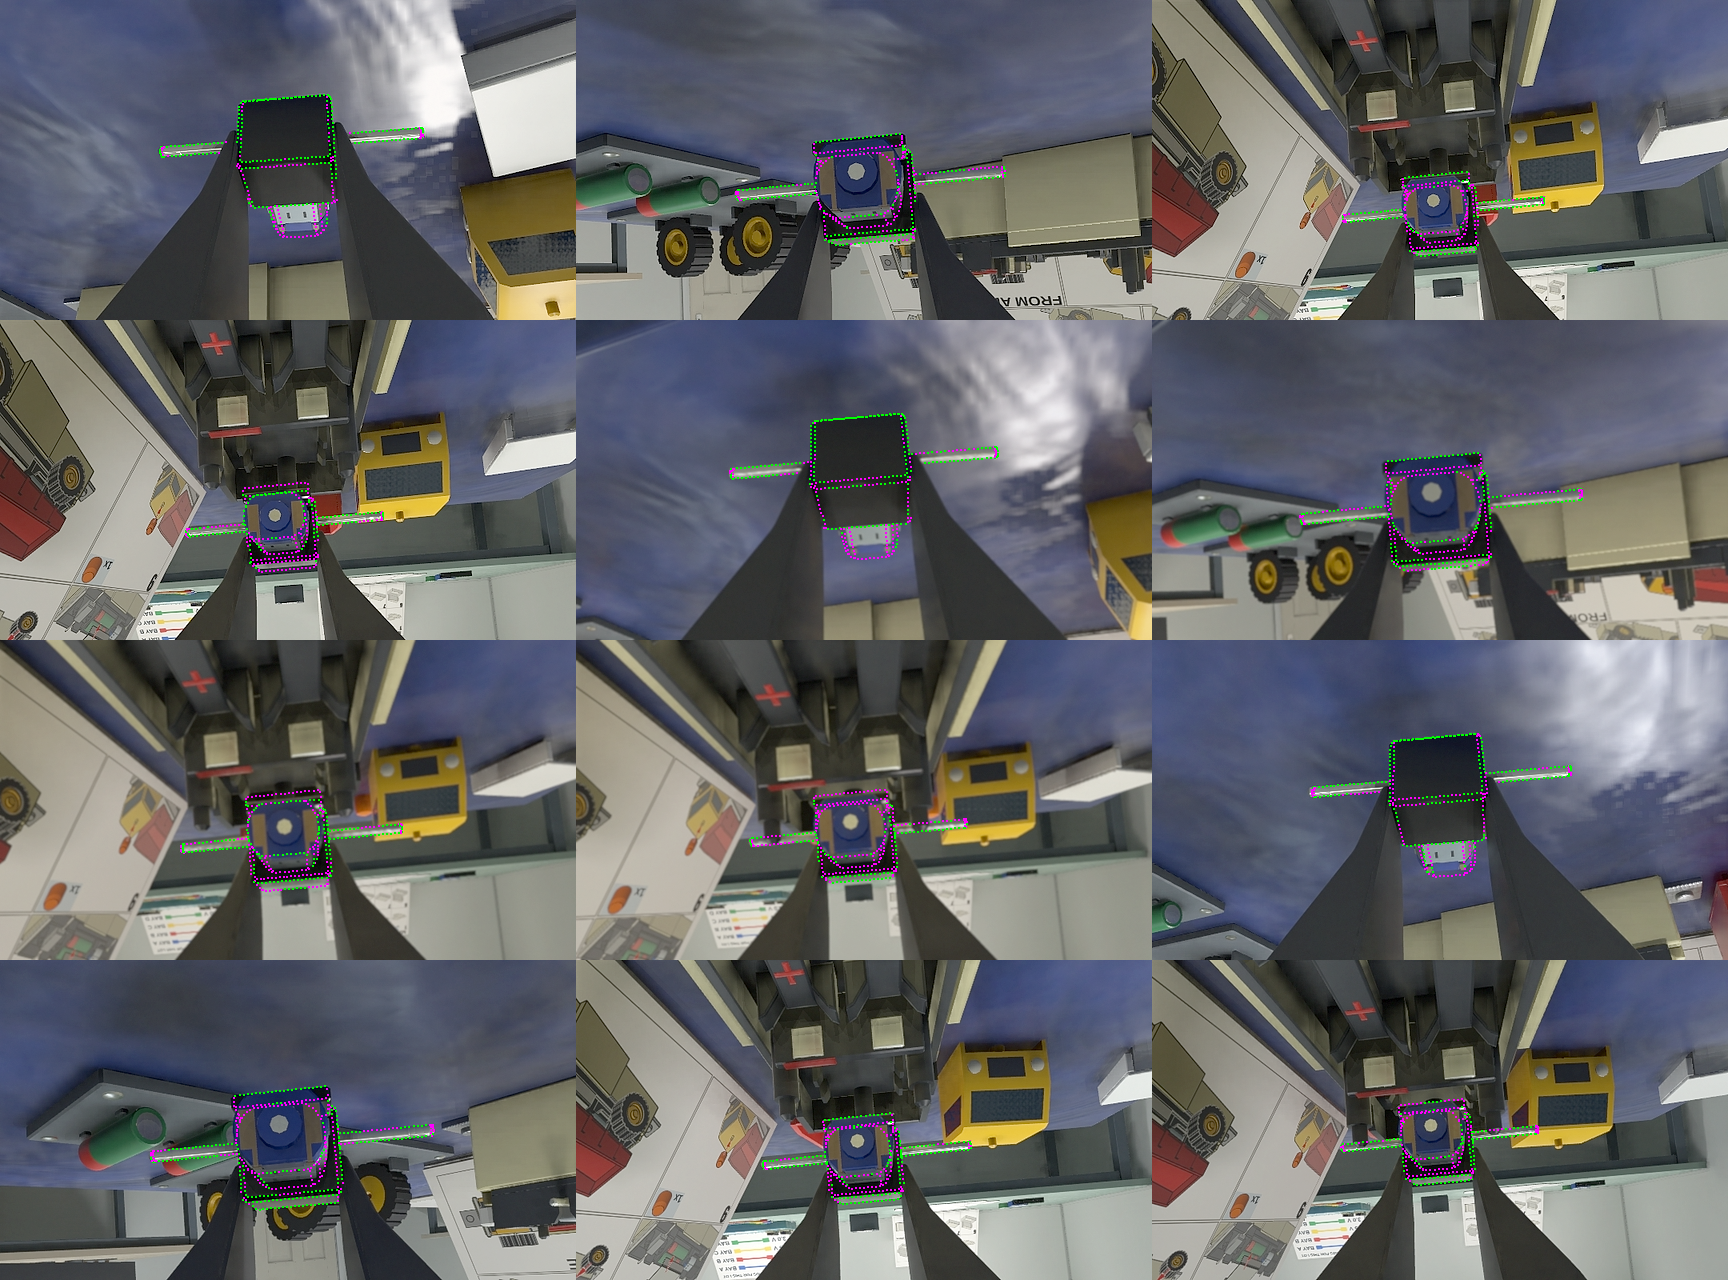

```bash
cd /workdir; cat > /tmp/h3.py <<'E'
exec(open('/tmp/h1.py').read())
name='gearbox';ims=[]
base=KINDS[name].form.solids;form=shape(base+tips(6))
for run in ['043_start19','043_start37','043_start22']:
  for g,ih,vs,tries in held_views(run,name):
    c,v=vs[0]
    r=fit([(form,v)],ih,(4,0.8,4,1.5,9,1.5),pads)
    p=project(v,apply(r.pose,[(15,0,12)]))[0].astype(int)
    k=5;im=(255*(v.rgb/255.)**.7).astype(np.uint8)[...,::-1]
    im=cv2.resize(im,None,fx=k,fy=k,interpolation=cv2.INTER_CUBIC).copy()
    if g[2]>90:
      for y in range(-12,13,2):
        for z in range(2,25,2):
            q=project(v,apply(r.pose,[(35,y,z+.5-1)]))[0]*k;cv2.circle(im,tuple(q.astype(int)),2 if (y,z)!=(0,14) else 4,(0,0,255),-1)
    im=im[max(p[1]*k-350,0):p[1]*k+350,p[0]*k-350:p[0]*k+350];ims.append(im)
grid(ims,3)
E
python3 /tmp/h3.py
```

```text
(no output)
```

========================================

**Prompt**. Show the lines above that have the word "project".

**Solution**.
    p=project(v,apply(r.pose,[(15,0,12)]))[0].astype(int)
            q=project(v,apply(r.pose,[(35,y,z+.5-1)]))[0]*k;cv2.circle(im,tuple(q.astype(int)),2 if (y,z)!=(0,14) else 4,(0,0,255),-1)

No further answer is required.